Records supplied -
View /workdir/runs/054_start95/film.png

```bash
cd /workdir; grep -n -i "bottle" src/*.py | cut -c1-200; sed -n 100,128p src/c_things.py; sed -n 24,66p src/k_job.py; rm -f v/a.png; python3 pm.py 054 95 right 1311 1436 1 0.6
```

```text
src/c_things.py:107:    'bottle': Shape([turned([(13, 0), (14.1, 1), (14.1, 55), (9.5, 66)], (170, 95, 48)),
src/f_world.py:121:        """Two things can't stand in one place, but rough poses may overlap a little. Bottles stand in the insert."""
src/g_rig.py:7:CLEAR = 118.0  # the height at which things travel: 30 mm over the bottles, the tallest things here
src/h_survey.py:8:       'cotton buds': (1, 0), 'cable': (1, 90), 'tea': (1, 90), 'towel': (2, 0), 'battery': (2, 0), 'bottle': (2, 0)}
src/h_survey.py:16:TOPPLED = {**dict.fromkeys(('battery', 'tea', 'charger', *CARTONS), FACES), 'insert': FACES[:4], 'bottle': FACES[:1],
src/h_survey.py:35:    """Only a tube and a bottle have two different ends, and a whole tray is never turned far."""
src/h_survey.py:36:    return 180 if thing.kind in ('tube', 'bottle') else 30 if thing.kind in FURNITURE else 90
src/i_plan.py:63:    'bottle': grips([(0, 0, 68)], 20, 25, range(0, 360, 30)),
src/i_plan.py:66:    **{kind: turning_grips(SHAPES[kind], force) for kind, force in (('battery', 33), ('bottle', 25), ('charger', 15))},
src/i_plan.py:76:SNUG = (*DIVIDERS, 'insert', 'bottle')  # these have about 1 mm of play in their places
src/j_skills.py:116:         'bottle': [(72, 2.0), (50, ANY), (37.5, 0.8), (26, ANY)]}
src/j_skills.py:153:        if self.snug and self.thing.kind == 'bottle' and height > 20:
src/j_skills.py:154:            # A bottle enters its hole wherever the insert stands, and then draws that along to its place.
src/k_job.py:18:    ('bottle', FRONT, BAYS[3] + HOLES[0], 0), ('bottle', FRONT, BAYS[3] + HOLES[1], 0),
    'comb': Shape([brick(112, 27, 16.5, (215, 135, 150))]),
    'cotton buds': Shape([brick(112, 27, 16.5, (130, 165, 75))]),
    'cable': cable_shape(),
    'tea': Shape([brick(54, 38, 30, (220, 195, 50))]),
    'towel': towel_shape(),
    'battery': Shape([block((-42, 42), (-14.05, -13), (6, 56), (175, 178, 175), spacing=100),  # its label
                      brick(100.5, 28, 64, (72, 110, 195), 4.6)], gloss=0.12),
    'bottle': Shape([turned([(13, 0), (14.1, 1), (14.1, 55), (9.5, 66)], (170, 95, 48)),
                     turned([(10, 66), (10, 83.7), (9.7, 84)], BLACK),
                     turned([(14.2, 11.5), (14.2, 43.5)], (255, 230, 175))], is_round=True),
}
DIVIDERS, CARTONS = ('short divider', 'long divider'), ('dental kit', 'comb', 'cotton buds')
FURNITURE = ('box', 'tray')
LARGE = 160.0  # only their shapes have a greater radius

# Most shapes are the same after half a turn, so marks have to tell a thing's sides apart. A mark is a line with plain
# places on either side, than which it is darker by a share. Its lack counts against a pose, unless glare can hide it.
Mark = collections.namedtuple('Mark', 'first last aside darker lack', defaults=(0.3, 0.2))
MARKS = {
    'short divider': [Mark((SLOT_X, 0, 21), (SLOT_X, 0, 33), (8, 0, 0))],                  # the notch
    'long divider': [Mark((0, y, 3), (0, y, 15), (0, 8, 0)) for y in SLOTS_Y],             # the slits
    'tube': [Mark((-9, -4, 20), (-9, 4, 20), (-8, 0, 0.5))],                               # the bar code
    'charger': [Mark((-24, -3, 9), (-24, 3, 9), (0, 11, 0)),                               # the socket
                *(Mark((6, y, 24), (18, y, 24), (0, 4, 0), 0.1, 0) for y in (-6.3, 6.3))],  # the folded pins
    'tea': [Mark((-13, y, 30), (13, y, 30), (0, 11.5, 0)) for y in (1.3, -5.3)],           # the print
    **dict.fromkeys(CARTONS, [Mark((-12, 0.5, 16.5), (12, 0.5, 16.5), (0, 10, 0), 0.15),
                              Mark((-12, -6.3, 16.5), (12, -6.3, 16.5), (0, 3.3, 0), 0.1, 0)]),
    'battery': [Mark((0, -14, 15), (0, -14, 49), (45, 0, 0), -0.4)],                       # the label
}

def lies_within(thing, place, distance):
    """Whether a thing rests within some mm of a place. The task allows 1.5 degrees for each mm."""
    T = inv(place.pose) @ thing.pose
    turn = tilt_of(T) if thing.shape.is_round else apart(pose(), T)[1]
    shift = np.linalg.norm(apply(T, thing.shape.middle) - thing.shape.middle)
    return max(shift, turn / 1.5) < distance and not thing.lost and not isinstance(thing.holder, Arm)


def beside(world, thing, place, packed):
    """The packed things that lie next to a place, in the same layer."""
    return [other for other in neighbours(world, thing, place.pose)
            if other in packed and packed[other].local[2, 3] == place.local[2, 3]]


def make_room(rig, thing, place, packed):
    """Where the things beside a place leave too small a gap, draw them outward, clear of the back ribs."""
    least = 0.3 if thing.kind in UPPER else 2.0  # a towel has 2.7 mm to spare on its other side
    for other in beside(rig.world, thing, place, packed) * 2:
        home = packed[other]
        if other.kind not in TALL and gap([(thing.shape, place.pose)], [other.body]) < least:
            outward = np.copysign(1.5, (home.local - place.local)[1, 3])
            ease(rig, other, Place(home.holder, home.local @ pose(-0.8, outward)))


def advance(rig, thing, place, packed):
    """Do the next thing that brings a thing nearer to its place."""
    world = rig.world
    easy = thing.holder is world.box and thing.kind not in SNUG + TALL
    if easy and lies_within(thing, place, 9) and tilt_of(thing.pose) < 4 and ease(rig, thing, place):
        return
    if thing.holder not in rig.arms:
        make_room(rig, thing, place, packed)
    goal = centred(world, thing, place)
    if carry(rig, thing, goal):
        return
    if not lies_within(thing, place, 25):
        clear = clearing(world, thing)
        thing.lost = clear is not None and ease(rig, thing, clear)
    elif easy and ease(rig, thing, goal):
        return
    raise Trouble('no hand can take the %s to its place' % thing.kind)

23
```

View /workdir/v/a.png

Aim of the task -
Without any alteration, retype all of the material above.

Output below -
View /workdir/runs/054_start95/film.png

```bash
cd /workdir; grep -n -i "bottle" src/*.py | cut -c1-200; sed -n 100,128p src/c_things.py; sed -n 24,66p src/k_job.py; rm -f v/a.png; python3 pm.py 054 95 right 1311 1436 1 0.6
```

```text
src/c_things.py:107:    'bottle': Shape([turned([(13, 0), (14.1, 1), (14.1, 55), (9.5, 66)], (170, 95, 48)),
src/f_world.py:121:        """Two things can't stand in one place, but rough poses may overlap a little. Bottles stand in the insert."""
src/g_rig.py:7:CLEAR = 118.0  # the height at which things travel: 30 mm over the bottles, the tallest things here
src/h_survey.py:8:       'cotton buds': (1, 0), 'cable': (1, 90), 'tea': (1, 90), 'towel': (2, 0), 'battery': (2, 0), 'bottle': (2, 0)}
src/h_survey.py:16:TOPPLED = {**dict.fromkeys(('battery', 'tea', 'charger', *CARTONS), FACES), 'insert': FACES[:4], 'bottle': FACES[:1],
src/h_survey.py:35:    """Only a tube and a bottle have two different ends, and a whole tray is never turned far."""
src/h_survey.py:36:    return 180 if thing.kind in ('tube', 'bottle') else 30 if thing.kind in FURNITURE else 90
src/i_plan.py:63:    'bottle': grips([(0, 0, 68)], 20, 25, range(0, 360, 30)),
src/i_plan.py:66:    **{kind: turning_grips(SHAPES[kind], force) for kind, force in (('battery', 33), ('bottle', 25), ('charger', 15))},
src/i_plan.py:76:SNUG = (*DIVIDERS, 'insert', 'bottle')  # these have about 1 mm of play in their places
src/j_skills.py:116:         'bottle': [(72, 2.0), (50, ANY), (37.5, 0.8), (26, ANY)]}
src/j_skills.py:153:        if self.snug and self.thing.kind == 'bottle' and height > 20:
src/j_skills.py:154:            # A bottle enters its hole wherever the insert stands, and then draws that along to its place.
src/k_job.py:18:    ('bottle', FRONT, BAYS[3] + HOLES[0], 0), ('bottle', FRONT, BAYS[3] + HOLES[1], 0),
    'comb': Shape([brick(112, 27, 16.5, (215, 135, 150))]),
    'cotton buds': Shape([brick(112, 27, 16.5, (130, 165, 75))]),
    'cable': cable_shape(),
    'tea': Shape([brick(54, 38, 30, (220, 195, 50))]),
    'towel': towel_shape(),
    'battery': Shape([block((-42, 42), (-14.05, -13), (6, 56), (175, 178, 175), spacing=100),  # its label
                      brick(100.5, 28, 64, (72, 110, 195), 4.6)], gloss=0.12),
    'bottle': Shape([turned([(13, 0), (14.1, 1), (14.1, 55), (9.5, 66)], (170, 95, 48)),
                     turned([(10, 66), (10, 83.7), (9.7, 84)], BLACK),
                     turned([(14.2, 11.5), (14.2, 43.5)], (255, 230, 175))], is_round=True),
}
DIVIDERS, CARTONS = ('short divider', 'long divider'), ('dental kit', 'comb', 'cotton buds')
FURNITURE = ('box', 'tray')
LARGE = 160.0  # only their shapes have a greater radius

# Most shapes are the same after half a turn, so marks have to tell a thing's sides apart. A mark is a line with plain
# places on either side, than which it is darker by a share. Its lack counts against a pose, unless glare can hide it.
Mark = collections.namedtuple('Mark', 'first last aside darker lack', defaults=(0.3, 0.2))
MARKS = {
    'short divider': [Mark((SLOT_X, 0, 21), (SLOT_X, 0, 33), (8, 0, 0))],                  # the notch
    'long divider': [Mark((0, y, 3), (0, y, 15), (0, 8, 0)) for y in SLOTS_Y],             # the slits
    'tube': [Mark((-9, -4, 20), (-9, 4, 20), (-8, 0, 0.5))],                               # the bar code
    'charger': [Mark((-24, -3, 9), (-24, 3, 9), (0, 11, 0)),                               # the socket
                *(Mark((6, y, 24), (18, y, 24), (0, 4, 0), 0.1, 0) for y in (-6.3, 6.3))],  # the folded pins
    'tea': [Mark((-13, y, 30), (13, y, 30), (0, 11.5, 0)) for y in (1.3, -5.3)],           # the print
    **dict.fromkeys(CARTONS, [Mark((-12, 0.5, 16.5), (12, 0.5, 16.5), (0, 10, 0), 0.15),
                              Mark((-12, -6.3, 16.5), (12, -6.3, 16.5), (0, 3.3, 0), 0.1, 0)]),
    'battery': [Mark((0, -14, 15), (0, -14, 49), (45, 0, 0), -0.4)],                       # the label
}

def lies_within(thing, place, distance):
    """Whether a thing rests within some mm of a place. The task allows 1.5 degrees for each mm."""
    T = inv(place.pose) @ thing.pose
    turn = tilt_of(T) if thing.shape.is_round else apart(pose(), T)[1]
    shift = np.linalg.norm(apply(T, thing.shape.middle) - thing.shape.middle)
    return max(shift, turn / 1.5) < distance and not thing.lost and not isinstance(thing.holder, Arm)


def beside(world, thing, place, packed):
    """The packed things that lie next to a place, in the same layer."""
    return [other for other in neighbours(world, thing, place.pose)
            if other in packed and packed[other].local[2, 3] == place.local[2, 3]]


def make_room(rig, thing, place, packed):
    """Where the things beside a place leave too small a gap, draw them outward, clear of the back ribs."""
    least = 0.3 if thing.kind in UPPER else 2.0  # a towel has 2.7 mm to spare on its other side
    for other in beside(rig.world, thing, place, packed) * 2:
        home = packed[other]
        if other.kind not in TALL and gap([(thing.shape, place.pose)], [other.body]) < least:
            outward = np.copysign(1.5, (home.local - place.local)[1, 3])
            ease(rig, other, Place(home.holder, home.local @ pose(-0.8, outward)))


def advance(rig, thing, place, packed):
    """Do the next thing that brings a thing nearer to its place."""
    world = rig.world
    easy = thing.holder is world.box and thing.kind not in SNUG + TALL
    if easy and lies_within(thing, place, 9) and tilt_of(thing.pose) < 4 and ease(rig, thing, place):
        return
    if thing.holder not in rig.arms:
        make_room(rig, thing, place, packed)
    goal = centred(world, thing, place)
    if carry(rig, thing, goal):
        return
    if not lies_within(thing, place, 25):
        clear = clearing(world, thing)
        thing.lost = clear is not None and ease(rig, thing, clear)
    elif easy and ease(rig, thing, goal):
        return
    raise Trouble('no hand can take the %s to its place' % thing.kind)

23
```

View /workdir/v/a.png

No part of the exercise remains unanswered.